True, big multinationals such as Swiss-based ABB (ABB) and Fanuc of Japan still dominate the global market for industrial, or manufacturing, robots, now worth $12 billion, according to the Frankfurt-based International Federation of Robotics (IFR). But leadership of the larger and faster-growing market for service robots, a sector IFR pegs at $13 billion worldwide, is up for grabs. This business encompasses robotic applications for industries such as defense, space, health care, business logistics, and consumer products, among other markets. And U.S. companies clustered in Boston, Pittsburgh, and Silicon Valley are very much in contention.

The service bot market is expected to double in size by 2013, and of the 200 or so top companies, nearly 70 are in the U.S., twice as many as are in Germany or Japan, according to IFR. "We are world leaders in service robots," says Colin Angle, chief executive officer of Bedford (Mass.)-based iRobot, which makes the Roomba and Scooba floor cleaning machines and the PackBot, a robot that can search caves and help with bomb-disposal missions.

Big defense budgets during the 2000s financed the deployment of thousands of robots, including unmanned aerial and underwater vehicles, to Iraq and Afghanistan and helped revive the industry. (The Roomba is derived from iRobot research in mine-detection bots financed by the military.) The Pentagon's fascination with robots hasn't waned.

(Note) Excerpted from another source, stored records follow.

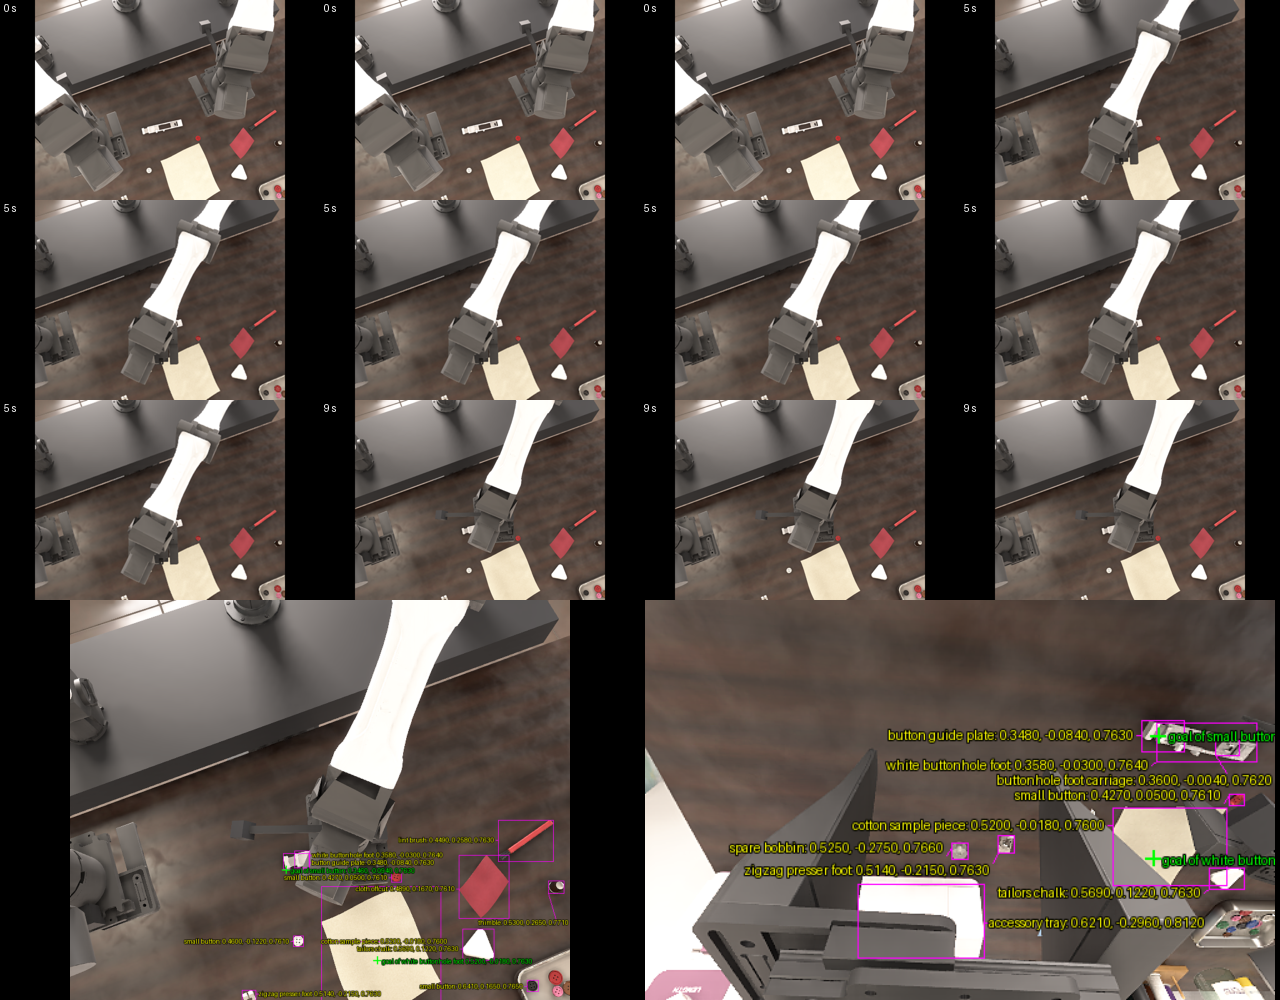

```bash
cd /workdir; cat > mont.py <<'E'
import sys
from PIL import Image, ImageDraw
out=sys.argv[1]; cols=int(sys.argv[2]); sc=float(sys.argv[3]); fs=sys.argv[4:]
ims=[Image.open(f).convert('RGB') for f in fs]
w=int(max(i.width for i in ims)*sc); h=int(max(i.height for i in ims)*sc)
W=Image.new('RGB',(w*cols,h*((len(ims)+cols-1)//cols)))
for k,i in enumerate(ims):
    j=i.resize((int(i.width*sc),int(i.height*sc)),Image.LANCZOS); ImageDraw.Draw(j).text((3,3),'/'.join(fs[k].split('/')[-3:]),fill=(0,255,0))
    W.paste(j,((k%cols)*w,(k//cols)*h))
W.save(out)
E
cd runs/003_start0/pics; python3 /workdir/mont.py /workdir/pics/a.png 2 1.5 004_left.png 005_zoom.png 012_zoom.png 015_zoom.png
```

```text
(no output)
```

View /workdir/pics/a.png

In 2010, the Defense Advanced Research Projects Agency (Darpa) budgeted $23 million on three in-house programs heavily focused on robotics, funding projects including the development of a creepy-looking quadrupedal pack robot from Boston Dynamics called the Legged Squad Support System (LS3). On Feb. 23, Darpa awarded the Waltham (Mass.) company $1.6 million to begin work on a prototype human-like robot called the Atlas that can walk upright and use its hands for balance to squeeze through narrow passages on surveillance or emergency rescue missions.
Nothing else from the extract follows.